16.1 Integration of Simple Functions

Definition 16.1.1 (Space of Simple Functions). Let $(X, \cm)$ be a measurable space, then $\Sigma(X, \cm) = \Sigma(X, \cm; \complex)$ is the space of $\complex$-valued simple functions on $(X, \cm)$, and $\Sigma^{+}(X, \cm)$ is the space of non-negative simple functions.

Definition 16.1.2 (Integral of Non-Negative Simple Functions).
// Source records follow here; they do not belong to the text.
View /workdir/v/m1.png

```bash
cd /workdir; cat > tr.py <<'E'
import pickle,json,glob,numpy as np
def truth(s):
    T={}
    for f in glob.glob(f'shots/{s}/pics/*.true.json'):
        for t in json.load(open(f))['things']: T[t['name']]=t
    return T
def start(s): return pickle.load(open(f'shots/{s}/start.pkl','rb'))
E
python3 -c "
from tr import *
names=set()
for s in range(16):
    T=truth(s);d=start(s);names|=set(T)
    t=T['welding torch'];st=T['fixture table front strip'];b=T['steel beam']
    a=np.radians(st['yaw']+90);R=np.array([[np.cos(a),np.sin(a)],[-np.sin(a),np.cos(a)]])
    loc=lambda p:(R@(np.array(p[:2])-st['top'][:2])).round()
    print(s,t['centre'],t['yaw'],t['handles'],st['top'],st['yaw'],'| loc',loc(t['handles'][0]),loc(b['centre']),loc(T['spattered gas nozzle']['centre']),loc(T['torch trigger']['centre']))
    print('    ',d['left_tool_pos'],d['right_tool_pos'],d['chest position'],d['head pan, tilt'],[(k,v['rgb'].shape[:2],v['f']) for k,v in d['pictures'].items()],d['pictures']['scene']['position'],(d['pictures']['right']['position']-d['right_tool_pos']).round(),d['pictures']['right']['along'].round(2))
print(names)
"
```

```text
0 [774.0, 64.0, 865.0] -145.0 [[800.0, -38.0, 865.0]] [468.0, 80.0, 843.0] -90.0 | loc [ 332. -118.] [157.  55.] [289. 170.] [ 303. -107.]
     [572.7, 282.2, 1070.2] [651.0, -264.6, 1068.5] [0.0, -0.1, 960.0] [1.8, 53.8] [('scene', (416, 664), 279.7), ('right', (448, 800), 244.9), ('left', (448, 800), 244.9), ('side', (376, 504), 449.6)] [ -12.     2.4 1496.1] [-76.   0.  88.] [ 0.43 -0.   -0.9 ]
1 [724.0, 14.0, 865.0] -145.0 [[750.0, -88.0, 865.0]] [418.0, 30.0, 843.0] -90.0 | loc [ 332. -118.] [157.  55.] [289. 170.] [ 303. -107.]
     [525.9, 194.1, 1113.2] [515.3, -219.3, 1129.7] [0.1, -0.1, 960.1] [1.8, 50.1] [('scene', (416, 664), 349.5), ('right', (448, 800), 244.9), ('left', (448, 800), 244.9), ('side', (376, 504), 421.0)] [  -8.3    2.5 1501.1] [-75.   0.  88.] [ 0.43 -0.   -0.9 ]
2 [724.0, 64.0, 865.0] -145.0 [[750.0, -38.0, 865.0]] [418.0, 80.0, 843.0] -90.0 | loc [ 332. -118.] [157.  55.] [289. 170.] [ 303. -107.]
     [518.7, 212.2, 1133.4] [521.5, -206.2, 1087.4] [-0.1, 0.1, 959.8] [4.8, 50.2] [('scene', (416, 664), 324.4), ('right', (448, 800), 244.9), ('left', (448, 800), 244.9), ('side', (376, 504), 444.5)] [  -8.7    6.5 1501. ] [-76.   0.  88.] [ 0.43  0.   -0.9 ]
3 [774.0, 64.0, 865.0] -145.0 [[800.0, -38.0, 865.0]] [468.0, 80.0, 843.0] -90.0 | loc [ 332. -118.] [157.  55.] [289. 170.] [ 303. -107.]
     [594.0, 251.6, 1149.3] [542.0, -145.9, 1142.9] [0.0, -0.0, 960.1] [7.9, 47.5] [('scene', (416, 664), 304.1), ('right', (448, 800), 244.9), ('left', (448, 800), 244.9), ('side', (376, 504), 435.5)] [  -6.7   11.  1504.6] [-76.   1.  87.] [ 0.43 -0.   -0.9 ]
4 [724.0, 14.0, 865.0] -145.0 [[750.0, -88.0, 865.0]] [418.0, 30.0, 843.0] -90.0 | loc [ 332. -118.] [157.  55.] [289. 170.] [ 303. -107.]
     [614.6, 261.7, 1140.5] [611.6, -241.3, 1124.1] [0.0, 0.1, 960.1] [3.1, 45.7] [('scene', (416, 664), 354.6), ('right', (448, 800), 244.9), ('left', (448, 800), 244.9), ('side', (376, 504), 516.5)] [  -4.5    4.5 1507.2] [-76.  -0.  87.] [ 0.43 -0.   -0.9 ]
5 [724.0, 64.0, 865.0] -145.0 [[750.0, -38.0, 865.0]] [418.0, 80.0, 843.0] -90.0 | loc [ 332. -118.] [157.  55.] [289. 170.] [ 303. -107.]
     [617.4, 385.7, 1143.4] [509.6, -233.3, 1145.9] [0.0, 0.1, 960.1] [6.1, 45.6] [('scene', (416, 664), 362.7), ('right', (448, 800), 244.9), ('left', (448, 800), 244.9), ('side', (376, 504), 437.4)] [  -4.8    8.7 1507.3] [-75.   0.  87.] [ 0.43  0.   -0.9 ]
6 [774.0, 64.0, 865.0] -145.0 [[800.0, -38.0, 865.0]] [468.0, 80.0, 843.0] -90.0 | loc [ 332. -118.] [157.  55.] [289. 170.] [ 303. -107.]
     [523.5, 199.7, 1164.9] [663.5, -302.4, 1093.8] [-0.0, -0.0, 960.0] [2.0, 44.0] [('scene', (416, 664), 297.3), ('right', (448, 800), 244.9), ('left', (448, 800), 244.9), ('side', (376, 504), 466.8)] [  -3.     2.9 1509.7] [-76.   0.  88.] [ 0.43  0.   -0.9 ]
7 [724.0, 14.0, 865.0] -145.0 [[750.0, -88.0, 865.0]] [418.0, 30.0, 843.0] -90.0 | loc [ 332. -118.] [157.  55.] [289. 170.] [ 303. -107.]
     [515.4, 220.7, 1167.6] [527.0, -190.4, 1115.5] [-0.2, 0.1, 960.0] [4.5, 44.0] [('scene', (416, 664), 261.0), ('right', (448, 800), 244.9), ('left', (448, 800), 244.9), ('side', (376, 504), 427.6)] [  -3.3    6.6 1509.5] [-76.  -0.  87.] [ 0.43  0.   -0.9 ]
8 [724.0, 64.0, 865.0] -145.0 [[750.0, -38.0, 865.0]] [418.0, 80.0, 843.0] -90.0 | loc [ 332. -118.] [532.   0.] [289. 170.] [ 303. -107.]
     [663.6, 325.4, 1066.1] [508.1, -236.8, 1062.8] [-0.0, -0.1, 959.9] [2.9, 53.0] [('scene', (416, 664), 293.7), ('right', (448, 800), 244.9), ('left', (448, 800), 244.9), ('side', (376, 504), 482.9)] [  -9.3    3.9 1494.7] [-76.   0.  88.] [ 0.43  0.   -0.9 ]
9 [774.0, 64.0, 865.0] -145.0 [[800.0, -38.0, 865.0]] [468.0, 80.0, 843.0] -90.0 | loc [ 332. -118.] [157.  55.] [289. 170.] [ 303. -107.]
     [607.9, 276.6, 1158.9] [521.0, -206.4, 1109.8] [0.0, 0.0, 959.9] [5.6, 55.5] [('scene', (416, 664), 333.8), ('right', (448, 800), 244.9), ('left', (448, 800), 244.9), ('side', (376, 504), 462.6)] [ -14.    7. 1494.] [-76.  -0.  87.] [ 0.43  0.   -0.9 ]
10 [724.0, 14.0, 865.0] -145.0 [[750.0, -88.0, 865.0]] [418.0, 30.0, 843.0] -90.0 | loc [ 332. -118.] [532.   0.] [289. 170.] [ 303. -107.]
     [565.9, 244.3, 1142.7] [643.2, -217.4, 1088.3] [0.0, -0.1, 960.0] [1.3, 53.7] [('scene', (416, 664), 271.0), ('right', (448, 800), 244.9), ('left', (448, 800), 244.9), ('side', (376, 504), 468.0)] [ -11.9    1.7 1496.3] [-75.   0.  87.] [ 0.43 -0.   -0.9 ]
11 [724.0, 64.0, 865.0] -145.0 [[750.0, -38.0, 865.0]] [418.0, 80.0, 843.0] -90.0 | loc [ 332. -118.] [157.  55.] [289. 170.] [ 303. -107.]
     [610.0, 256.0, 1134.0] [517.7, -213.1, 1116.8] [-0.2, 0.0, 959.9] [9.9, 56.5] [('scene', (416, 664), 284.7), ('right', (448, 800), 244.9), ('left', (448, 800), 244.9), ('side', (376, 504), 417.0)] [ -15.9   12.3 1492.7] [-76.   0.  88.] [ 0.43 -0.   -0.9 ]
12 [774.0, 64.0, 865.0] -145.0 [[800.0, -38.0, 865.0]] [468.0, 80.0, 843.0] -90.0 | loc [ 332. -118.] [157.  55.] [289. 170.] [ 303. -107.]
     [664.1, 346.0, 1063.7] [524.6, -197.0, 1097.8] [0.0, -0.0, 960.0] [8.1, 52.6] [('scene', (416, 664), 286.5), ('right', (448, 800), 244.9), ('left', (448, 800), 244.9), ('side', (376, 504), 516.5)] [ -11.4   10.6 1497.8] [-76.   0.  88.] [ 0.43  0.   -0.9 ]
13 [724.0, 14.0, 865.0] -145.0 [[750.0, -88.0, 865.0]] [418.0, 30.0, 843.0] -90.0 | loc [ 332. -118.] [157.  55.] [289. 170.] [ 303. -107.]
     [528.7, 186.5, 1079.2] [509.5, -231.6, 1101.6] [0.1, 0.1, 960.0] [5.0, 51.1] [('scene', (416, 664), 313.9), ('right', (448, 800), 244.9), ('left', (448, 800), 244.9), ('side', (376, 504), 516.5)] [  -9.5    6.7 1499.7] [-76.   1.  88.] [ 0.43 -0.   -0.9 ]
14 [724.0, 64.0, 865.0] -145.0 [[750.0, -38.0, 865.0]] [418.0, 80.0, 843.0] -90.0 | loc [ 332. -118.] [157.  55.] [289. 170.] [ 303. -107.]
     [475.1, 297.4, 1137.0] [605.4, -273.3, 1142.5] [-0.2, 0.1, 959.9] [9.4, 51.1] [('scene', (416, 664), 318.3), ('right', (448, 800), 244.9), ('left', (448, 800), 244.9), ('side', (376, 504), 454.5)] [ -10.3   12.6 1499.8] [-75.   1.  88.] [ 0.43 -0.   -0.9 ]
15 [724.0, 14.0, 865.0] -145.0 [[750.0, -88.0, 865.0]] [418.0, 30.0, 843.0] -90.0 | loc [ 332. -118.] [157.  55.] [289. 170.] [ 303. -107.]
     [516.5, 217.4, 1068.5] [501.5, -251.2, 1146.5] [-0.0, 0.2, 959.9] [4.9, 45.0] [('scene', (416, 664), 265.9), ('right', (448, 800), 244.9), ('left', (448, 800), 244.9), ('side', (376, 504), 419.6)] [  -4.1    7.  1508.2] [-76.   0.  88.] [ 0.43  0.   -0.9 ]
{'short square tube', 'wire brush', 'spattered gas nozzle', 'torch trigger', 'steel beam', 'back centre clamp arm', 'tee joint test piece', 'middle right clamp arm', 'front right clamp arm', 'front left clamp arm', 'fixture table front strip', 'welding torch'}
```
Let $(X, \cm, \mu)$ be a measure space and $f = \sum_{y \in f(X)}y \cdot \one_{\bracs{f = y}}\in \Sigma^{+}(X, \cm)$ be a non-negative simple function in standard form, thenWith the convention that $0 \cdot \infty = 0$.

\[\int f d\mu = \int f(x) \mu(dx) = \sum_{y \in f(X)}y \cdot \mu(\bracs{f = y})\]

is the Lebesgue integral of $f$.

Proposition 16.1.3. Let $(X, \cm, \mu)$ be a measure space and $f, g \in \Sigma^{*}(X, \cm)$, then:

For any $\alpha \ge 0$, $\int \alpha f d\mu = \alpha \int f d\mu$.
$\int f + g d\mu = \int f d\mu + \int g d\mu$.
If $f \le g$, then $\int f \le \int g$.
The mapping $A \mapsto \int \one_{A} \cdot f d\mu$ is a measure on $(X, \cm)$.

Proof. (1): If $\alpha = 0$, then $\int \alpha f d\mu = \int 0 d\mu = 0 = 0 \cdot \int f d\mu$. Otherwise, the mapping $y \mapsto \alpha y$ is a bijection. Hence

\[\alpha f = \sum_{y \in f(X)}(\alpha y) \cdot \one_{\bracs{f = y}}\]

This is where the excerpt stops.